There is good news in the macroeconomic indicators. Consumer spending is picking up, including for foodservice, even while disposable personal-income growth remains stuck at a forecast 1.5% for this year. Consumers are saving a little less. Jobs growth was better in March than even the optimists had hoped. Non-farm payroll jobs rose 192,000 and the Bureau of Labor Statistics raised the numbers for both January and February. And consumer confidence improved in March, at least as tracked by The Conference Board. The Thomson Reuters/University of Michigan Sentiment Index held steady. Asked whether we've seen the cyclical peak of the U.S. unemployment rate, 84% of the Blue Chip economists answered yes.

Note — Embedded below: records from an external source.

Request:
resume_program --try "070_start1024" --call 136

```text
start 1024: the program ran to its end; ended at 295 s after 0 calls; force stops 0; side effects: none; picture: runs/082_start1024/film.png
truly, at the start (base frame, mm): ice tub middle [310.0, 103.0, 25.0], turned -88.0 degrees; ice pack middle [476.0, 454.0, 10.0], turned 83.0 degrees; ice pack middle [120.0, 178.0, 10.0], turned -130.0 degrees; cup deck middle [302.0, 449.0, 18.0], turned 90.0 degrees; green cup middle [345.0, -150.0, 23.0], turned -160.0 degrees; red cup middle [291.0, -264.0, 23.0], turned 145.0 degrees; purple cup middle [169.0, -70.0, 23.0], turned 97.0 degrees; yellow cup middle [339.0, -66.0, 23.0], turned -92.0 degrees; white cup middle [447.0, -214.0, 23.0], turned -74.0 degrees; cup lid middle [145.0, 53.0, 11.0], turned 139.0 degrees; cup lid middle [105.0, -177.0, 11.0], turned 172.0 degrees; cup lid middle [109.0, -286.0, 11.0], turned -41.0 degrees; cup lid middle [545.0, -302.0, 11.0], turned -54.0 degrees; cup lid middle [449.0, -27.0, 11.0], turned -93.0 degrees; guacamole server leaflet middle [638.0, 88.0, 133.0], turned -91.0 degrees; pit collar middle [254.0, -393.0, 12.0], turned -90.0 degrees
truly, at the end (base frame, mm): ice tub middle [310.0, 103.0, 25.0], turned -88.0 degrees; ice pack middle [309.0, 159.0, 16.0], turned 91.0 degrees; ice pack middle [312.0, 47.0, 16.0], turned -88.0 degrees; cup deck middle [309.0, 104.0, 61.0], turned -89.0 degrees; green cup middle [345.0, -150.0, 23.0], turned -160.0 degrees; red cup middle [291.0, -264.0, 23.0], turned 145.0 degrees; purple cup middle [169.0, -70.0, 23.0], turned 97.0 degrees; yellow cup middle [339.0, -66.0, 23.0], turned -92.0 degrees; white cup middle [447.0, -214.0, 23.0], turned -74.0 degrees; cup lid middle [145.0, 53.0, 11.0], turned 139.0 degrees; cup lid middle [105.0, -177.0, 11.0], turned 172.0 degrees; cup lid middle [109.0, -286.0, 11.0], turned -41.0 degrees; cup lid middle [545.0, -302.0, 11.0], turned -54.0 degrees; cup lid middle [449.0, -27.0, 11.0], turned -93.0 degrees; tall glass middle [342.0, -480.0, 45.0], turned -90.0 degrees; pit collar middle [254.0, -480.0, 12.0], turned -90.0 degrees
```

But while hopeful, many economists are not complacent. The forecast is for very slow jobs and income growth during the next two years. Asked to define the biggest risks to the U.S. economy over the next year, the Blue Chip economists mentioned insufficient job and wage growth as the federal stimulus wanes, and renewed problems in the residential and commercial real-estate market. They also worry about tighter fiscal policy at all levels of government, a jump in long-term interest rates, and rising taxes. Still others worry that increased demand for energy, particularly in Asia, will drive up prices here, undercutting the recovery. As usual, we'll just have to wait and see.


Section sponsored by Henny Penny

Forecasts For Asian Economies Improve, Those For Europe Slip
The latest forecasts for economic growth outside the U.S. followed a familiar pattern in April: Growth in most Asian economies is accelerating, while that in many European economies is slowing.

The latest consensus forecasts from Blue Chip Economic Indicators have real growth of gross domestic product in China, Japan, Hong Kong and South Korea a tenth-point higher than last month. Taiwan's GDP growth is now two-tenths higher. China, as typical, leads the parade with GDP growth now forecast at 9.8% this year. That's up from 8.7% in 2009 and 9% in '08.

But the pattern is reversed in much of Europe. GDP real growth in the Eurozone economies is now forecast at only 1.2% this year, down a tenth-point from last month's forecast. Germany and the Netherlands are both forecast down a tenth-point, while the forecasts for the U.K. and France held steady at 1.2% and 1.7% respectively.

GDP forecasts for Canada and Mexico rose to 2.9% and 4.1% respectively.